3. Proposal Structure & Merit Review Criteria
The CCRI review process is a single‑stage panel review that integrates the standard NSF Intellectual Merit and Broader Impacts criteria with infrastructure‑specific sub‑criteria. The strongest proposals treat these sub‑criteria as explicit, weighted sections in the Project Description.
3.1 Infrastructure‑Specific Review Sub‑Criteria
- Potential of the infrastructure to advance research and education – Does it enable experiments that are otherwise impossible?
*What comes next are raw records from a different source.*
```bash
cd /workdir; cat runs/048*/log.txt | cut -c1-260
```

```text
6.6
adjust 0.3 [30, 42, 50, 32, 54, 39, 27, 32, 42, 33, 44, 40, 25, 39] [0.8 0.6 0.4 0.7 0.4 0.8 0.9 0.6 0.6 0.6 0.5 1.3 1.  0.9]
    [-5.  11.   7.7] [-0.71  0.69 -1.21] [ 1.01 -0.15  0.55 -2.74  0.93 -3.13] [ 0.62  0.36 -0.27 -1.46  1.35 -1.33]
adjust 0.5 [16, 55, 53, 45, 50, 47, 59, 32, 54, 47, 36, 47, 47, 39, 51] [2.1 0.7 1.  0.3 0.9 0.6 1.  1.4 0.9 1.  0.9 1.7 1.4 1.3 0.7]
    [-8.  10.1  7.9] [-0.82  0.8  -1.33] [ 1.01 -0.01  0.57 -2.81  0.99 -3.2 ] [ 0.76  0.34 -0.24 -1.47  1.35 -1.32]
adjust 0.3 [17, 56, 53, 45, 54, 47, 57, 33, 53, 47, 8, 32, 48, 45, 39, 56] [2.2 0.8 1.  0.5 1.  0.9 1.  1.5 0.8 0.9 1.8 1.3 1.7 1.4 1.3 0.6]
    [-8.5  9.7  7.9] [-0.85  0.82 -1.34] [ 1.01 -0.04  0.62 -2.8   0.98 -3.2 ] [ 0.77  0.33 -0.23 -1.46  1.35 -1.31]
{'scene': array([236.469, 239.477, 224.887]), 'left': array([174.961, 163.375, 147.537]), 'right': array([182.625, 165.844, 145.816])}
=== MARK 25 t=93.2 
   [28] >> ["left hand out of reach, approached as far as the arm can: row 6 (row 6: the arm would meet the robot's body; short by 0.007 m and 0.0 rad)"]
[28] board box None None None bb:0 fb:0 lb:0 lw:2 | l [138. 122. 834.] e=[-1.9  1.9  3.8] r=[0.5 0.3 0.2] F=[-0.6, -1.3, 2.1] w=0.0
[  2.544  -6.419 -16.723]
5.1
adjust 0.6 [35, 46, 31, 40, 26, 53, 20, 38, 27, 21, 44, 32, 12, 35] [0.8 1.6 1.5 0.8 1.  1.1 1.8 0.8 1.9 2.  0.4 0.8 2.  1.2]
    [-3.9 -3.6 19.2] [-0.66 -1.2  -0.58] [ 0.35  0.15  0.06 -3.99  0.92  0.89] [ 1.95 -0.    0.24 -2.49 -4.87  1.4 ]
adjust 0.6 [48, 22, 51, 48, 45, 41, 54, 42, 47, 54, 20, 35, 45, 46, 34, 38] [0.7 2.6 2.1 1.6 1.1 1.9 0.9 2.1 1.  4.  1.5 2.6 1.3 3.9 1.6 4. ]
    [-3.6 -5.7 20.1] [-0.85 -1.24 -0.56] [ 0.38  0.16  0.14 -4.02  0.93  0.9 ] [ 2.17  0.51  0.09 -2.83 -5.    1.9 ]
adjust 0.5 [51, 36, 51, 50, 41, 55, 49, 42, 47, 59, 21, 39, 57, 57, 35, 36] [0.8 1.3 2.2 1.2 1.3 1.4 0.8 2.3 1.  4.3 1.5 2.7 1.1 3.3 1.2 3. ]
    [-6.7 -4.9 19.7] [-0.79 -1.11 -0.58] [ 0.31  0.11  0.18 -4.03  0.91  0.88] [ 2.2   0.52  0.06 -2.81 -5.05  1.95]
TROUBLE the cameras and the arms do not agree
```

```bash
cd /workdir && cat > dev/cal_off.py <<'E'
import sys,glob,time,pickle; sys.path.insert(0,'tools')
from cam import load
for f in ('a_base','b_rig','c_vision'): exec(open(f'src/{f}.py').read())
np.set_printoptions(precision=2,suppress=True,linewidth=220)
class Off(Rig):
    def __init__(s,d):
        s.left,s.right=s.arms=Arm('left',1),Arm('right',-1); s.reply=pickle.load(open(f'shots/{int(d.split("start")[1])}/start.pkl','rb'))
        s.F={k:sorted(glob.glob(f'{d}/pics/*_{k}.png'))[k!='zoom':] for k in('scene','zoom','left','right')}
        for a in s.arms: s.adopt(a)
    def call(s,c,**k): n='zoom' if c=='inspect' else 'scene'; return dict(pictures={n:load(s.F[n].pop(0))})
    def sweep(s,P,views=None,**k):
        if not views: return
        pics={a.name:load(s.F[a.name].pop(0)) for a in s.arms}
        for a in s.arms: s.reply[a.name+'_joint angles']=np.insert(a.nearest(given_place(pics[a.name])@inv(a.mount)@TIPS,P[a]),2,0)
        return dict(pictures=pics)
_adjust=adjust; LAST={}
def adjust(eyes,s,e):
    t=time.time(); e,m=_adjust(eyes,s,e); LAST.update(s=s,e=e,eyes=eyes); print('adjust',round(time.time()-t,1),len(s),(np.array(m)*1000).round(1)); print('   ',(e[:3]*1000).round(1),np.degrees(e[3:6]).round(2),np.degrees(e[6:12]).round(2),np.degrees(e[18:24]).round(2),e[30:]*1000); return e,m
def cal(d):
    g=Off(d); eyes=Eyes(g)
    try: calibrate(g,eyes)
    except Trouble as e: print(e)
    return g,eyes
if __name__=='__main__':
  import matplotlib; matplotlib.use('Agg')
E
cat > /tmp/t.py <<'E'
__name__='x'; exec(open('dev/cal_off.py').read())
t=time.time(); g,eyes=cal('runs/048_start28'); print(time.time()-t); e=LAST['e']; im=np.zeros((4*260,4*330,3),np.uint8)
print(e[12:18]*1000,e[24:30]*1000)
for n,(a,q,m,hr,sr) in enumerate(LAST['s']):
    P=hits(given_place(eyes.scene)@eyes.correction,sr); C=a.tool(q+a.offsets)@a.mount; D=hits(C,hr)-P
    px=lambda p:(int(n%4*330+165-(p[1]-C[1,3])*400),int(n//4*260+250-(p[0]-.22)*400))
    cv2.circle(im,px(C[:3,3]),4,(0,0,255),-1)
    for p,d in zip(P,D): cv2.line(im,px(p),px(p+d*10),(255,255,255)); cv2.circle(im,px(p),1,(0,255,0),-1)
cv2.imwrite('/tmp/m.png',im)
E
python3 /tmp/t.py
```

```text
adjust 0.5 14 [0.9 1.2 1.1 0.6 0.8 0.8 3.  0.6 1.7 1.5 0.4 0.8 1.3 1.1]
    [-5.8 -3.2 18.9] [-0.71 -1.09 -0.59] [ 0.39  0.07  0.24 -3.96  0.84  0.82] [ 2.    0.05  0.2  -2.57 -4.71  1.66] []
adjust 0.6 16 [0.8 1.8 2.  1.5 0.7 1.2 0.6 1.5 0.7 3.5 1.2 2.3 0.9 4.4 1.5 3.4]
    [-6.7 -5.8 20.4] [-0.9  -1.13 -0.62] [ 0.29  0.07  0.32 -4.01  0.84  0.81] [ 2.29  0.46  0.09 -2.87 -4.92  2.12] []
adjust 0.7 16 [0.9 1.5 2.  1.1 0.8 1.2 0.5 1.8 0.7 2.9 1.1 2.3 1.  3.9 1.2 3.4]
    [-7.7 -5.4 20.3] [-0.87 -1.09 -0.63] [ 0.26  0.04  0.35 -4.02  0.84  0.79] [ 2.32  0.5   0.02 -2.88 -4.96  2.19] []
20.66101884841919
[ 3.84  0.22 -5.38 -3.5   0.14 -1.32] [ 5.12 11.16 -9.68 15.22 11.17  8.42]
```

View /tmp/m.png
Does it accelerate discovery for a whole sub‑field?
- Quality of the management plan – Realistic schedule, risk mitigation, staffing, and sustainability after the award period.
- Qualifications and extent of the user community – Who are they? How many? How do you know they will actually use it? Letters of collaboration are your ammunition here.
- Technical feasibility and readiness – Evidence of prior prototypes, performance benchmarks, and credible scaling paths.
3.2 The Proposal Narrative: A Proven Architecture
- 1‑page Vision Statement: Open with a crisp “elevator pitch” that names the community, the infrastructure, the transformative gap it fills, and the theory of change.
- Community Needs & Landscape Analysis (2‑3 pages): Cite concrete data – surveys, published roadmaps, workshop reports. Show that you have done your homework, not just that you think it’s a good idea.
- Technical Design & Implementation Plan (5‑7 pages for Medium/Grand): Use diagrams, hardware/software stack descriptions, and a realistic timeline with milestones. Address cybersecurity and data privacy from Day One.
- Management, Staffing & Risk Mitigation (2‑3 pages): Who runs the help desk? How will downtimes be handled? What happens if a key person leaves?
- Sustainability & Governance (2‑3 pages): Outline a multi‑year financial model. Pilot projects can charge a modest fee; governance can evolve from advisory board to independent consortium. Reference successful models like the CloudLab, Chameleon, or FABRIC testbeds.
- Broader Impacts & Community Activation (2‑3 pages): Explain how you will recruit users from underrepresented institutions, provide training, and measure adoption. Include a specific “DEIA by Design” plan.
4. Strategic Frameworks for Success
4.1 Intellectual Merit: The Research‑Infrastructure Nexus
Reviewers need to see a symbiotic loop: the infrastructure will generate new data or capabilities → these spur new research questions → the community requests enhancements → the infrastructure evolves. Build a table that maps at least 8‑10 concrete research projects (with publications or funded grants) to specific infrastructure components. This counters the “build it and they will come” fallacy.
4.2 Broader Impacts: From Token Statement to Tangible Activation
The 2026 iteration will reward proposals that operationalize broader impacts through an Activation Plan with:
- Onboarding bootcamps for students from MSIs and community colleges.
- Reproducibility artifacts (Jupyter notebooks, containerized environments) that lower the entry barrier.
- Metrics dashboard that tracks user demographics, publications, and grant spinoffs – to be shared publicly.
4.3 Pilot to Field: How to Transition from Lab to Production‑Grade Infrastructure
This is the most frequent pivot that distinguishes funded projects from rejected ones. A typical trajectory:
- Seed Phase (before CCRI): Single‑lab prototype, a few external users, some bug reports.
- Planning Grant Phase (CCRI Planning): Formal community engagement, identify 50+ committed beta testers, draft governance charter, prototype sustainability model.
- Medium Project Phase: Build the v1 production system with professional staffing (system administrator, community manager). Recruit early adopters and publish case studies.
- Grand Project Phase: Scale to national/international user base, federate with other infrastructures, launch a membership consortium for recurrent revenue.
Framing your proposal as a Phase‑to‑Phase progression signals to reviewers that you understand the difference between a prototype and a service.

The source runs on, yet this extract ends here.